Офицер и солдаты, занятые приведением приговора в исполнение, не видели, что у действа, какое они при дороге развернули, есть зритель. Лишь один из приговорённых, уже поставленных на козлы, увидел мальчишку в лесу, скрывающегося с лошадкой своей в молодом ельнике, и хотел мародёр офицеру что-то сказать и уж указывал глазами на ельник, как ударили ногами по козлам двое дюжих солдат, и захлестнулись жестокие неумолимые петли, впились в кожу, безжалостно сдавливая, сминая, ломая хрящи в горле, и дрогнула под тяжестью дубовая ветвь, затрепетали листочки. И увидел гот приговорённый и уж казнённый, что был у его беды, у свершённого возмездия ещё и другой зритель — Всевидящий, Всемогущий, Всемилосердный, Всесправедливый, Всесветлый, который, нет, не остановил пишущую приказ десницу капитана Оберга... Господь Бог в небесах.
Мы не можем тут сказать простого — что одна армия, русская, ушла, а другая армия, шведская, ещё не причту шла. С одной стороны, вроде бы так оно и было; но с другой стороны, продолжались стычки тут и там — при дороге, в полях, в лесах, в селениях; сновали через повет небольшие отряды, устраивали засады, встречались, сшибались — то схватывались насмерть, щедро проливая кровь и ломая кости, то уходили один от другого, сотрясая землю в безумных погонях. То и дело слышны были крики и звон сабель и ружейная трескотня, и вдруг заглушались они грохотом пушек. А потом наступала тишина, хотя и кратковременная. И всё начиналось вновь: крики, звон сабель, выстрелы, пушечные громы — уж при другой дороге, при другой переправе или засеке, в другом горящем углу.
То шведские отряды скакали, видели их на шляху, то отряды казаков и калмыков пролетали как ветер; вроде, узнавали и поляков. В местах стычек — кровь на траве, а ещё более — в земле. Глянешь — не увидишь; а наступишь — так кровь и поднимется, и на глазах становится земля как кровавая каша. Тут же — наспех погребённые трупы; неглубоко — на два, на три штыка. Свежие холмики. Из одного рука торчит, там проглядывает нога. А в иных местах и вовсе не погребённые — страшные, лежащие по нескольку дней и более, вздутые, облепленные мухами, обобранные крестьянами (не пропадать же добру!).
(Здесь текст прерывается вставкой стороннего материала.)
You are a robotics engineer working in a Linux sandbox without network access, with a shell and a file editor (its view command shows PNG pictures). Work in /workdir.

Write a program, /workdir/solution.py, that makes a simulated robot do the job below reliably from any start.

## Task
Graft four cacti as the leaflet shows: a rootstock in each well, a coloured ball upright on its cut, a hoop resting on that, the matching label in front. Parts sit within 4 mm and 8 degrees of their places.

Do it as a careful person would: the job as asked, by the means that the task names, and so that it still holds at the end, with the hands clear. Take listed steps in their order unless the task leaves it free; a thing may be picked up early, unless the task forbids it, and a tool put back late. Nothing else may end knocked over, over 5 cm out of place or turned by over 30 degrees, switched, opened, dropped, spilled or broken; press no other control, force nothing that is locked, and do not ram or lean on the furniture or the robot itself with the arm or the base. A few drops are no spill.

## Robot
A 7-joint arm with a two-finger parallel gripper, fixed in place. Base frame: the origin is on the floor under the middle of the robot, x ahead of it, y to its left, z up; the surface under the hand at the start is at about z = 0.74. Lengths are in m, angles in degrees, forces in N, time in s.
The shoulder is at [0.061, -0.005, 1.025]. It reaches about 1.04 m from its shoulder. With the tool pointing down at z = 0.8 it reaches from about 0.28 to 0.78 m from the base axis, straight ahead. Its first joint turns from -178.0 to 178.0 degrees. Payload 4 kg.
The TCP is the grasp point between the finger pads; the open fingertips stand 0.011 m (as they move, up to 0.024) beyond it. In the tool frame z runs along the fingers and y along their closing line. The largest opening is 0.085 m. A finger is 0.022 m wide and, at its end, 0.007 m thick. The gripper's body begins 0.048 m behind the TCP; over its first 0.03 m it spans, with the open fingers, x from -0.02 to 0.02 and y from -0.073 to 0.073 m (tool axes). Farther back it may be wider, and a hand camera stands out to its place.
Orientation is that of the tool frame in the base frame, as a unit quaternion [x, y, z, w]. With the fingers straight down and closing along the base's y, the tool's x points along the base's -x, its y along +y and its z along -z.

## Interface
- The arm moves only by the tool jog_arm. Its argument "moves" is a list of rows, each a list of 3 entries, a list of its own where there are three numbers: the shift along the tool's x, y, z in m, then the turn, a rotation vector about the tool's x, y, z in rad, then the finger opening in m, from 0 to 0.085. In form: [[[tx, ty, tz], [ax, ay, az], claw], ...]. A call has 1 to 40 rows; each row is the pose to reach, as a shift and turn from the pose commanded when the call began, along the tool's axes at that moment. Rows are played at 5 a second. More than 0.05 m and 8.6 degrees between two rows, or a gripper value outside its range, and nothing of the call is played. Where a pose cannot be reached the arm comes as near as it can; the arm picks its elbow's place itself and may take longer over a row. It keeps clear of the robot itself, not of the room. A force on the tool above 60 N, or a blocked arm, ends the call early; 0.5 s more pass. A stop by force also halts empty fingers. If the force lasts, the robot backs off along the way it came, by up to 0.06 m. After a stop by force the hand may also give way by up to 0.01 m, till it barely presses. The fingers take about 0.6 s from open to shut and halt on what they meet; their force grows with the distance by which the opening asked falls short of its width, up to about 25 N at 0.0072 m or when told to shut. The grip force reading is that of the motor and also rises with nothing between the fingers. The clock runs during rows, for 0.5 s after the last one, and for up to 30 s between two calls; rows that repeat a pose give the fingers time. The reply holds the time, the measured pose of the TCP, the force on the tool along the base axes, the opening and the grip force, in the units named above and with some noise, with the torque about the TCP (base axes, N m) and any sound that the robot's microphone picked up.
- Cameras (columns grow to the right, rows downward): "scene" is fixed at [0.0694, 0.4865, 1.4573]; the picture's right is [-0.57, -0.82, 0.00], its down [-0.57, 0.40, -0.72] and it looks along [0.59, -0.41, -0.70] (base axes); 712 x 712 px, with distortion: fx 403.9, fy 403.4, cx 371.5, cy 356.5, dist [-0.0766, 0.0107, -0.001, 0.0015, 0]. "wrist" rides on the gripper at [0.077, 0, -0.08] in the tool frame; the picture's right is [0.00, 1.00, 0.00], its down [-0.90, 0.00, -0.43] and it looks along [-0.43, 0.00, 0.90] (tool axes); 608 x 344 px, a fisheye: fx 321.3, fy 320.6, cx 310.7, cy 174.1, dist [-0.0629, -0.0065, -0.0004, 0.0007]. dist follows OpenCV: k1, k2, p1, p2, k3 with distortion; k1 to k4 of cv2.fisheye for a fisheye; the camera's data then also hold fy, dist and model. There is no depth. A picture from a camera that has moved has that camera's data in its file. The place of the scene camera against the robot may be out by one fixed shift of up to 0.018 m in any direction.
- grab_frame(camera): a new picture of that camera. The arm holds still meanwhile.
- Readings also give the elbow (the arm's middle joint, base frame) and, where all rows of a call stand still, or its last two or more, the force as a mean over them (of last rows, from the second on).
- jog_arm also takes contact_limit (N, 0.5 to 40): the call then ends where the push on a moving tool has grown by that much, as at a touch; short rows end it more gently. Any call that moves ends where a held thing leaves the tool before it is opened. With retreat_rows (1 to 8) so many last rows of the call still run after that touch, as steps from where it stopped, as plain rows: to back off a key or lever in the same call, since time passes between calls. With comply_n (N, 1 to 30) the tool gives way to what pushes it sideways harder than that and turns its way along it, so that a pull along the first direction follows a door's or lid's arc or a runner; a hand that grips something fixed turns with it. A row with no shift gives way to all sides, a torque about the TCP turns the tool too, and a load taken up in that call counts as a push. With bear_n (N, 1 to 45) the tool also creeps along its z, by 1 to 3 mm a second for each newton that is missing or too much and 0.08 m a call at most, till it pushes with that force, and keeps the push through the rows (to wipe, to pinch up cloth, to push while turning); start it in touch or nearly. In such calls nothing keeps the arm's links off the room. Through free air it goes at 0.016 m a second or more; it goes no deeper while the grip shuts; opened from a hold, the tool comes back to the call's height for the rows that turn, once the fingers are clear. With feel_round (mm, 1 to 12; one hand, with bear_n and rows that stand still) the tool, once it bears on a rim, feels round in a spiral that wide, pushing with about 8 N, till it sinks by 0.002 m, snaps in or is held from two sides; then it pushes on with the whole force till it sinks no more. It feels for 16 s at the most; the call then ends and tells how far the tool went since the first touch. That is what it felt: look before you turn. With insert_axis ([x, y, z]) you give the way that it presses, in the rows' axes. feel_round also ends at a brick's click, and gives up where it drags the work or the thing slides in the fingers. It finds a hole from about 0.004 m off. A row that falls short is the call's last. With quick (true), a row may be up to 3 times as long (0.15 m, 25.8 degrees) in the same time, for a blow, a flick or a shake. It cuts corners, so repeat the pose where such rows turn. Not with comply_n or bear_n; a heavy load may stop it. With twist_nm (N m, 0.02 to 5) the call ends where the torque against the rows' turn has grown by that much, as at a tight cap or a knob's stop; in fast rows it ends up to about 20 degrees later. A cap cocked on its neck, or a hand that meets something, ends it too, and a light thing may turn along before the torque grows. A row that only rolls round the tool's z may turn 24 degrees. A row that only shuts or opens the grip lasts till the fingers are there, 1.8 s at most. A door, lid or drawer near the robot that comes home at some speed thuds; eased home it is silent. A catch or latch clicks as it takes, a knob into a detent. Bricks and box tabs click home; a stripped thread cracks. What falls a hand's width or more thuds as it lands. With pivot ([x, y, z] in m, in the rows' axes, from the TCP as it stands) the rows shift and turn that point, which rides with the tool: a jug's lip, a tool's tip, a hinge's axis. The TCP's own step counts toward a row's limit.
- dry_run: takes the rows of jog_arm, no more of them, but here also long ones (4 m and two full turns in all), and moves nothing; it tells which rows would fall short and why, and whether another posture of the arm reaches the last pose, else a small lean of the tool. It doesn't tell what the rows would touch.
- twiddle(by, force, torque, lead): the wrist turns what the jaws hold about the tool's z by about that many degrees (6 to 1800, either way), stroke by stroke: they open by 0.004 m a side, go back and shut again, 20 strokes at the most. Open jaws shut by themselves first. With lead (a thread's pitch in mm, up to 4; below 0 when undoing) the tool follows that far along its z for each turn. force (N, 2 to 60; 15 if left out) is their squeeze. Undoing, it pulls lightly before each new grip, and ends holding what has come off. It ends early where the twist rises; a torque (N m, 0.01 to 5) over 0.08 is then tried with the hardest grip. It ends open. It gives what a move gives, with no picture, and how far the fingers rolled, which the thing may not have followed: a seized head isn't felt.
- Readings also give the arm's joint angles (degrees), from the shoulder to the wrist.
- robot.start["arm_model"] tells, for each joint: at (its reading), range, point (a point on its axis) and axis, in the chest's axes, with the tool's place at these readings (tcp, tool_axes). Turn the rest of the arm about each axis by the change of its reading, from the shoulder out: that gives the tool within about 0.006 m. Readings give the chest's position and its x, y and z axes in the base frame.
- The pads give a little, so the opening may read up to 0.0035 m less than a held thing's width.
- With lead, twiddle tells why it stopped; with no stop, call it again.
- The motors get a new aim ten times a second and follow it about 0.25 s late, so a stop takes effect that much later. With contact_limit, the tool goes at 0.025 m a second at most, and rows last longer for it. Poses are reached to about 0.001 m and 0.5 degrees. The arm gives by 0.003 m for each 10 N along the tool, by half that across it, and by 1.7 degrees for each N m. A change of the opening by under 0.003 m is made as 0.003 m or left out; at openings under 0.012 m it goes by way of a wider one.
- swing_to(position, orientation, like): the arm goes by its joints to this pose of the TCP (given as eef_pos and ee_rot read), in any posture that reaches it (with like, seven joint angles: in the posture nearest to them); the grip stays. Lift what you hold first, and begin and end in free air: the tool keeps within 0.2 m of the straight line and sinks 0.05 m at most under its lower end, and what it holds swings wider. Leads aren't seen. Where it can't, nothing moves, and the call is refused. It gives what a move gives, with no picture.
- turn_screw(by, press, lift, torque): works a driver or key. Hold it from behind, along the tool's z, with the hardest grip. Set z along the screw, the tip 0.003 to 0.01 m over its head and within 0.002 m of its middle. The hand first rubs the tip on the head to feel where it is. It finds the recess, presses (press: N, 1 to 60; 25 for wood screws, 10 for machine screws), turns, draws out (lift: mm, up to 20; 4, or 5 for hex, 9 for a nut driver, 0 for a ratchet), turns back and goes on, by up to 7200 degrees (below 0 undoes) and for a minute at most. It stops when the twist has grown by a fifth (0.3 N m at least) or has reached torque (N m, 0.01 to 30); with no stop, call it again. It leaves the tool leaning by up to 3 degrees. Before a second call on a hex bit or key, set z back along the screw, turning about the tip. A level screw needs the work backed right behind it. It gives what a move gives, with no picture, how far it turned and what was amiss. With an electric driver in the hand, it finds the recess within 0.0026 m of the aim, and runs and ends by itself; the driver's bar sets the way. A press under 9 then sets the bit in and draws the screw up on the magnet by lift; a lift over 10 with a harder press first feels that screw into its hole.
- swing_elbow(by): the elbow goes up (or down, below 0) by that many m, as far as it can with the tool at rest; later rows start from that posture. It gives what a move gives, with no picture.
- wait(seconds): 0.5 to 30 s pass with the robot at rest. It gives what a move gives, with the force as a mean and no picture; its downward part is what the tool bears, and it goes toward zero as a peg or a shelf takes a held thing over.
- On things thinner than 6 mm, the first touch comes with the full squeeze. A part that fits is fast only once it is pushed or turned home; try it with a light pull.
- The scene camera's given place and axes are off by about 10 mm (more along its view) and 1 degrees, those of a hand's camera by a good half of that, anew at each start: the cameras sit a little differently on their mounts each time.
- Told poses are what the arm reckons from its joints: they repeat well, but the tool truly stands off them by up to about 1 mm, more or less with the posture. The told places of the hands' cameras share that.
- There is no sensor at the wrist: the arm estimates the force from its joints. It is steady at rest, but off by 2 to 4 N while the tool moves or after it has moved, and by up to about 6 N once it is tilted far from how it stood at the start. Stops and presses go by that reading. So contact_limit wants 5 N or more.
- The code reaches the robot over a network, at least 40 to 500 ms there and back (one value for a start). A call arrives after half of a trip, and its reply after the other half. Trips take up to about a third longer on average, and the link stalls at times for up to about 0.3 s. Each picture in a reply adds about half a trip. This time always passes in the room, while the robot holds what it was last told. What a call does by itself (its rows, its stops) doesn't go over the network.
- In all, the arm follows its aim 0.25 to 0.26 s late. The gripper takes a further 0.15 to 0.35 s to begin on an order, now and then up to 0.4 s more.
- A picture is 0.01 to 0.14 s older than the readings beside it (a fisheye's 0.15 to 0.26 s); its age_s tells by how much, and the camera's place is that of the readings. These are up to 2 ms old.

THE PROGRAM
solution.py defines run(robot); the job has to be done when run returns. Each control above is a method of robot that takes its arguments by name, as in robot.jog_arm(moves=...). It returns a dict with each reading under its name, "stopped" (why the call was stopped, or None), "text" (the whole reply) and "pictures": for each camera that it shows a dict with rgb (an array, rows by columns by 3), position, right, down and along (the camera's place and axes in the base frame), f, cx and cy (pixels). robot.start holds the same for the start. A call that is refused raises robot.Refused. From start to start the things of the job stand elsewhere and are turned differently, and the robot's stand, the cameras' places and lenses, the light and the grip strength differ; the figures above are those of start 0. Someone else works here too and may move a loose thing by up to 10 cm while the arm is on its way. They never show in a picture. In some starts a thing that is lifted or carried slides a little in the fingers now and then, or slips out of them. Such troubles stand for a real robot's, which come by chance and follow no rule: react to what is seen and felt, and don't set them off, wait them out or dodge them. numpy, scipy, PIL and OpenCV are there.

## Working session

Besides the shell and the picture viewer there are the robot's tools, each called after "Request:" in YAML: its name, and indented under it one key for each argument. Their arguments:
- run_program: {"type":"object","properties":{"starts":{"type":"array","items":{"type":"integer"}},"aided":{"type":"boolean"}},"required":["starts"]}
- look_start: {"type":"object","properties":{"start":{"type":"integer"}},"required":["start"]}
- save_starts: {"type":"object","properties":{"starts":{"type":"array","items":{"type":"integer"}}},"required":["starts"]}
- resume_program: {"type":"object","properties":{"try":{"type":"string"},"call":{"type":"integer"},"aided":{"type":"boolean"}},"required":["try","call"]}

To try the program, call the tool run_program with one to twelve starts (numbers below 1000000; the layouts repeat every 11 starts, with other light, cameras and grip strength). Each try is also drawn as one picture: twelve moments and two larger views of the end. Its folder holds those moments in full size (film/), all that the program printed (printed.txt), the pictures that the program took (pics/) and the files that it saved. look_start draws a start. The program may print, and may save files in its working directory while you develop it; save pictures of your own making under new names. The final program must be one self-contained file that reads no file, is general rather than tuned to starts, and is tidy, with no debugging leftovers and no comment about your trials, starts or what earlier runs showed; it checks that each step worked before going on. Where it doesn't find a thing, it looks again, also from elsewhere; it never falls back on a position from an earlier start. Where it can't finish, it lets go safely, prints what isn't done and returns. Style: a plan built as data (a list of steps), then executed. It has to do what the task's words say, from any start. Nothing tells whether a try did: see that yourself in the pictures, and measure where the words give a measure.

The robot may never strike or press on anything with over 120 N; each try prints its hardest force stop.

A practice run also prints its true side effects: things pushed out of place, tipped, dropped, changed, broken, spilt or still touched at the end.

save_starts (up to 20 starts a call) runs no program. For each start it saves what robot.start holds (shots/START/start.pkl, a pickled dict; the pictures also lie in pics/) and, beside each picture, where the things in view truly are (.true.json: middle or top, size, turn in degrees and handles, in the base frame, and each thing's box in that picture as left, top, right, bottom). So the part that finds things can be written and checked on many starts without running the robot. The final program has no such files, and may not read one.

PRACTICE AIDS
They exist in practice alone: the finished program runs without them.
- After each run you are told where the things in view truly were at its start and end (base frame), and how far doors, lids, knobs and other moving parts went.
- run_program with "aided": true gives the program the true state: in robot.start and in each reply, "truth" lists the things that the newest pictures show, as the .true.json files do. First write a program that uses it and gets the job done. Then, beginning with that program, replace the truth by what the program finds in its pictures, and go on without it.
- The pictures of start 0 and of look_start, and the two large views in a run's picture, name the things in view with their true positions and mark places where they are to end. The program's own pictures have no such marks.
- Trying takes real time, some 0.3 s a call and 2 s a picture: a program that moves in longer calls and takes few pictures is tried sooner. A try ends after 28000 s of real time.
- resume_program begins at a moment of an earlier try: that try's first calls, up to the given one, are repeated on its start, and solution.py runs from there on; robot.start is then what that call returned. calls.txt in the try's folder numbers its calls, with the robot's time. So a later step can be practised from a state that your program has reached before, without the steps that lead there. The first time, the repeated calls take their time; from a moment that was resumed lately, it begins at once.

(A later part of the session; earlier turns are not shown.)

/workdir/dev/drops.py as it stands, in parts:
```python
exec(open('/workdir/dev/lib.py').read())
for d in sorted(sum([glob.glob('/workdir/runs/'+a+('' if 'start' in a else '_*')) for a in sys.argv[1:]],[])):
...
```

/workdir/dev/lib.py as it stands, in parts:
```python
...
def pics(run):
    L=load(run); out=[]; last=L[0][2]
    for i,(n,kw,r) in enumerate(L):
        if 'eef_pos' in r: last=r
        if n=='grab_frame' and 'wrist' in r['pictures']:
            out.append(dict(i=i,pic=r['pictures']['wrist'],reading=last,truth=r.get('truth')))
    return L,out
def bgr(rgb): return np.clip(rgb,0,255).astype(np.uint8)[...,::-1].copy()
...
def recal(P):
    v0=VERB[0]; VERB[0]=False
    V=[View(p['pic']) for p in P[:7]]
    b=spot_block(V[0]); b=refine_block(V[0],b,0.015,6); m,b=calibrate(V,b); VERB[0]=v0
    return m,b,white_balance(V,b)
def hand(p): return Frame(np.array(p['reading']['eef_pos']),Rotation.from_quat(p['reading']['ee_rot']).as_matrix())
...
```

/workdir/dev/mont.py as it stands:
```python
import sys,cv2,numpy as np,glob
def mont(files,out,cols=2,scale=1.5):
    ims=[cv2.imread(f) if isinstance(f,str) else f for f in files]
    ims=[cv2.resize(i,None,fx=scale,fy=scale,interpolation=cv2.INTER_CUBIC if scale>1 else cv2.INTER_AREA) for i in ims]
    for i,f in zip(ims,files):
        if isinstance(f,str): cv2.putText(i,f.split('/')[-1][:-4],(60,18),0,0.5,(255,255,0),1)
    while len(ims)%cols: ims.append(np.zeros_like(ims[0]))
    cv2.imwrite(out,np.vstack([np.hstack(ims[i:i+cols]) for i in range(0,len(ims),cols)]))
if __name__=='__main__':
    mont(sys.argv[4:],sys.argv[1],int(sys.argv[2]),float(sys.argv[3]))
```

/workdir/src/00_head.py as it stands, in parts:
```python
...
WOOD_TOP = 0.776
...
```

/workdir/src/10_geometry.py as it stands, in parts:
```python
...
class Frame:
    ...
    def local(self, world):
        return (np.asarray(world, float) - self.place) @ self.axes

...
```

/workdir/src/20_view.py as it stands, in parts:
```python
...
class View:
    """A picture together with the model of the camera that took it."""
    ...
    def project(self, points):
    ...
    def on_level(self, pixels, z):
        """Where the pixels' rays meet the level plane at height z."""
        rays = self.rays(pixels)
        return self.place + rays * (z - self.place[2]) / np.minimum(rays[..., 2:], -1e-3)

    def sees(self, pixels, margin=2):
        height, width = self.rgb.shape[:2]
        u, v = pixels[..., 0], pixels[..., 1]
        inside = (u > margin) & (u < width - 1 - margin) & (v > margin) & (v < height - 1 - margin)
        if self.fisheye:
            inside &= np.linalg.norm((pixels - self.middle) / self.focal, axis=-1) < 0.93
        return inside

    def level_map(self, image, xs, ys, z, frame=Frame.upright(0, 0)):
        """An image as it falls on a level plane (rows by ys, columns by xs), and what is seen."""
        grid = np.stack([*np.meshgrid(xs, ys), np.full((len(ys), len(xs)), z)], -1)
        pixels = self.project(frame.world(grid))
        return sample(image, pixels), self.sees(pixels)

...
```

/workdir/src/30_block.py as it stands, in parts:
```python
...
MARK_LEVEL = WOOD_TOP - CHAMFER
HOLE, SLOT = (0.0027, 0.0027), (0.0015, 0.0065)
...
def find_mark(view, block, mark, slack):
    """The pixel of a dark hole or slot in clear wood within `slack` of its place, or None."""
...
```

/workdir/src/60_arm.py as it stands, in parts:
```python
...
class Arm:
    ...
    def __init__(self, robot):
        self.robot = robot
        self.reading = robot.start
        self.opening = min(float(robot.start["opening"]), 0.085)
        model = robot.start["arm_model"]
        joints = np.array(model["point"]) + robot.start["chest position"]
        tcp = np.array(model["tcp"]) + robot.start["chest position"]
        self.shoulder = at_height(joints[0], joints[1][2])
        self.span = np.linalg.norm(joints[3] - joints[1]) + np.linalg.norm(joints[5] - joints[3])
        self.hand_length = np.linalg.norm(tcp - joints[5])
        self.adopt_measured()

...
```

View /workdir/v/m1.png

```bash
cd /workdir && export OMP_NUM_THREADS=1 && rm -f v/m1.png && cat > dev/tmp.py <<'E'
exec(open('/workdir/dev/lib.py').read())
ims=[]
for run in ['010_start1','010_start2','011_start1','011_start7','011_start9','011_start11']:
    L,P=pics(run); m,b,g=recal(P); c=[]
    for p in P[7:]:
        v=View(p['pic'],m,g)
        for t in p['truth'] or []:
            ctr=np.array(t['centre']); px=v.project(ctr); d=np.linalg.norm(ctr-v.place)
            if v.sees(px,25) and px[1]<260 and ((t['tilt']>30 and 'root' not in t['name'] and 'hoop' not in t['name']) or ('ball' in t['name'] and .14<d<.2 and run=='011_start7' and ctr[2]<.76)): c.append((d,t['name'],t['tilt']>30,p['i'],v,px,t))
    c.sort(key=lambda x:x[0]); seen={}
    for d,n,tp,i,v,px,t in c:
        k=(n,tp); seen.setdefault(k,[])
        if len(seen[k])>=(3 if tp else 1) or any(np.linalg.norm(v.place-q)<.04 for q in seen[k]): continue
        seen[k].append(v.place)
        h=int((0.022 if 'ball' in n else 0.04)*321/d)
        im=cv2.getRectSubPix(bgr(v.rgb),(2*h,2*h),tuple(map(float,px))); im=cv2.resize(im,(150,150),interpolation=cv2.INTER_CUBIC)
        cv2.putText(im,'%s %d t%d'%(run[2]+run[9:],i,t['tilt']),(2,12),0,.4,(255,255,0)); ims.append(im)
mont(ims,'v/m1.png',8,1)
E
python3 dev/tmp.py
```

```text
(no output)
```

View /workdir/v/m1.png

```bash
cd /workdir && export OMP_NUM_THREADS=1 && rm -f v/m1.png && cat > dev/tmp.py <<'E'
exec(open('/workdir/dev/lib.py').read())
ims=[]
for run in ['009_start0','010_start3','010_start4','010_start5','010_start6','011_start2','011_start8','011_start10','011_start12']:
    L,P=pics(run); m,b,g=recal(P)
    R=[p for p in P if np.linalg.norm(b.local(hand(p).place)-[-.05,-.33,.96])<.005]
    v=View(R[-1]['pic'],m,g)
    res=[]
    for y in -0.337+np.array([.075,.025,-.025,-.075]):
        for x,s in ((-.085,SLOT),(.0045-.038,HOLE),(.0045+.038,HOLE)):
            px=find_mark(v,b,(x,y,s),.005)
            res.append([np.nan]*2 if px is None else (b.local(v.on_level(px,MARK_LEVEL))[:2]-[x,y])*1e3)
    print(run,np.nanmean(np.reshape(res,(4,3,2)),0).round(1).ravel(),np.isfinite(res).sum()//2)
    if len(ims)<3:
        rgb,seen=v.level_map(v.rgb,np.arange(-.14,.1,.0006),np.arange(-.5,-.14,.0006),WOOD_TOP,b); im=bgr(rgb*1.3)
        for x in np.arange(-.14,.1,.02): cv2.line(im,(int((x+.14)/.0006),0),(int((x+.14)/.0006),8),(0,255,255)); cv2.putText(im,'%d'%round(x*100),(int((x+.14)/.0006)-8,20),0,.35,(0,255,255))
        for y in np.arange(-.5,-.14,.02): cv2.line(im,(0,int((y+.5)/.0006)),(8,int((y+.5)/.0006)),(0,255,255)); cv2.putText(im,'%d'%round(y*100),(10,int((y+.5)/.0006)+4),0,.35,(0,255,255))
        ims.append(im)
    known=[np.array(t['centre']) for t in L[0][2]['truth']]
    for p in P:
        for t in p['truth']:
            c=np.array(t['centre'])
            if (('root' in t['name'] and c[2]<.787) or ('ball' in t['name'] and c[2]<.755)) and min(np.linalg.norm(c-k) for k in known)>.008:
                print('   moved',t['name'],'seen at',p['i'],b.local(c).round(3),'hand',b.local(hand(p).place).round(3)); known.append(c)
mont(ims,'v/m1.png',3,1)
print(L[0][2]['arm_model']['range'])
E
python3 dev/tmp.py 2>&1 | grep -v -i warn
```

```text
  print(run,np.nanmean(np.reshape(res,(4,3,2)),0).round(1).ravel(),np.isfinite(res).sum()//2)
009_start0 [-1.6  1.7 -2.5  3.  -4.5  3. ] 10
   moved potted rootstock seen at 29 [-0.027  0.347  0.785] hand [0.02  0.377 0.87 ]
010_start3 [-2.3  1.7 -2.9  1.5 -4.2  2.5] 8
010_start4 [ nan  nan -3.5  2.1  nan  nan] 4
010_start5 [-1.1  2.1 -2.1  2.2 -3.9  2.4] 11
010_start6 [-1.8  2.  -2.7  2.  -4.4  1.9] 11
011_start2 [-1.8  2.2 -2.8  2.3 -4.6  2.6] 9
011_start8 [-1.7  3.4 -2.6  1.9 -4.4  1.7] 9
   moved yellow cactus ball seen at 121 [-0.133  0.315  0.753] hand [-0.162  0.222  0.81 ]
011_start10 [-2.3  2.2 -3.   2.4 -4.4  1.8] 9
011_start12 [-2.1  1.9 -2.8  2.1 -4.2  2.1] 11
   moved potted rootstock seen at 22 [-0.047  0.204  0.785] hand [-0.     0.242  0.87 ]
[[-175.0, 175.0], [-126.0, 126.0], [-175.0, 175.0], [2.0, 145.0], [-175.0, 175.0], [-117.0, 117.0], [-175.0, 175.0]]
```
Не редкость были и тела, обглоданные зверьми, с выеденными печёнками-кишками, белеющие костьми. Там, где были очи ясные, отражающие свет души и некогда на мир взирающие с восторгом, деловито копошились во множестве жужелицы, а где билось горячее сердце, где трепетало оно в радости и плакало, останавливалось в горестях, где оно чутко слышало мать и отца и где лелеяло любовь, — теперь вили себе гнёзда подлые мрачные аспиды...
Иные крестьяне даже не добивали тех раненых, на каких набредали в лесу или в поле, не хотели брать на душу грех смертоубийства, а ходили за ними, скрадывали их, или приставляли мальца — сторожить; сидели в сторонке, пощипывая корочку хлеба, пожёвывая травинку, ждали, когда те сами богу душу отдадут — от потери крови, жажды, голода, ночного холода... и тогда забирали с мёртвого тела всё, что хотели, что себе давно наглядели.
Думается нам, что эти крестьяне, по сути мародерствующие, никак, однако, не могут быть отнесены к числу мародёров, этого подлого, вороватого и жестокого племени, поскольку крестьяне (да не заподозрят нас в лукавстве!) скорее берут с поля боя своего рода контрибуцию, нежели занимаются грабежом в его самом неприглядном виде, — контрибуцию за полнейший хаос, внесённый в их и без того нелёгкую жизнь, за разрушенный быт, за голод и болезни, за грабёж фуражиров и иных разбойников в мундирах, за страдания их самих, а также стариков и детей, и за разгул смерти в попранной врагами стране. Бедным крестьянам, о которых забыли правители их, от которых, быть может, за грехи их отвернулся сам Господь Бог, нужно выжить — выжить любыми способами, с честью или без чести (не слишком ли дорого стоит для крестьянина, зависимого от пана, от панов, честь?), с гордостью ли или без оной (пристало ли крестьянину с чёрными пятками и потресканными ногтями иметь такое высокое удовольствие — гордость?), в рубахе или без рубахи, без порток и без лаптей.